In the *exterior* region, the horizon seems to be located at a certain
*place* (namely r = 2m, where r is a space-like variable) and it sits at
that place for all eternity (all t).

In the *interior* region, the horizon seems to be located at a certain
instant of *time* (namely r = 2m, where r is now time-like) and it
exists at that instant 'everywhere' in the interior (i.e., for all t,
where t is spacelike). [This is where my thinking is probably most off
base and where I need the most help.]

I think Schwarzschild's coordinates are just not really reasonable,
just like the Mercator map is not reasonable for the North Pole. They
come to us thanks to a set of certain assumptions designed to make
their derivation easier but these assumptions turn out quite
unreasonable from the physical point of view. Remember those pictures
of the black hole collapse they usually have in textbooks? These
pictures use the much more reasonable Eddington-Finkelstein chart which
keeps the r coordinate unchanged but adjusts the time in a way that
makes r direction spacelike throughout and intuitively sensible. The
light cones do not suddenly flip at the horiozon but gradually tip
towards the singularity (at the horizon they become tangent to it).

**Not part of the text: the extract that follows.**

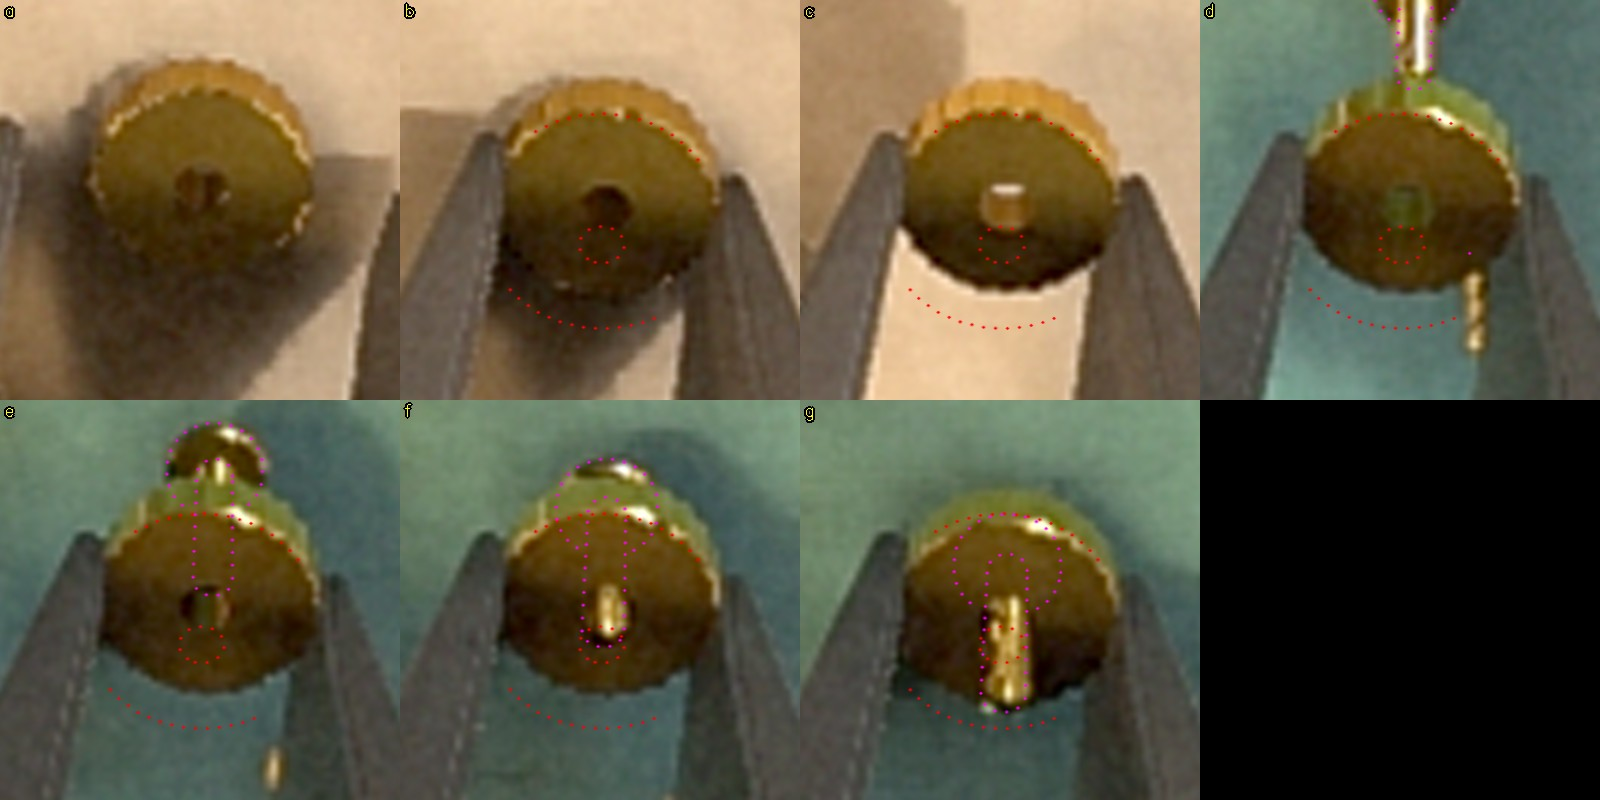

So
one can think about r=1.9m or r=2.1m, etc.

It's somewhat interesting to see the spaces of Eddington-Finkelstein
constant time on the Kruskal-Szekeres diagram - I plotted a few of
those he
http://www.mastersofcinema.org/jan/efks.gif (m=1.0)
http://www.mastersofcinema.org/jan/efks1.gif (same thing with slice
t=0 highlighted)
http://www.mastersofcinema.org/jan/efks2.gif (m=3.0)

--
Jan Bielawski

wrote in message
...

In sci.physics.relativity Tom S. wrote:
[...]

r is a spatial coordinate when r2m, but not at the horizon
itself. [...] r is a "time" when r2m, but not at the horizon.
So what's left? The answer is that r=2m is a lightlike surface. The
horizon is moving outward at the speed of light -- but in a spacetime
that is so curved that the area of the horizon remains constant.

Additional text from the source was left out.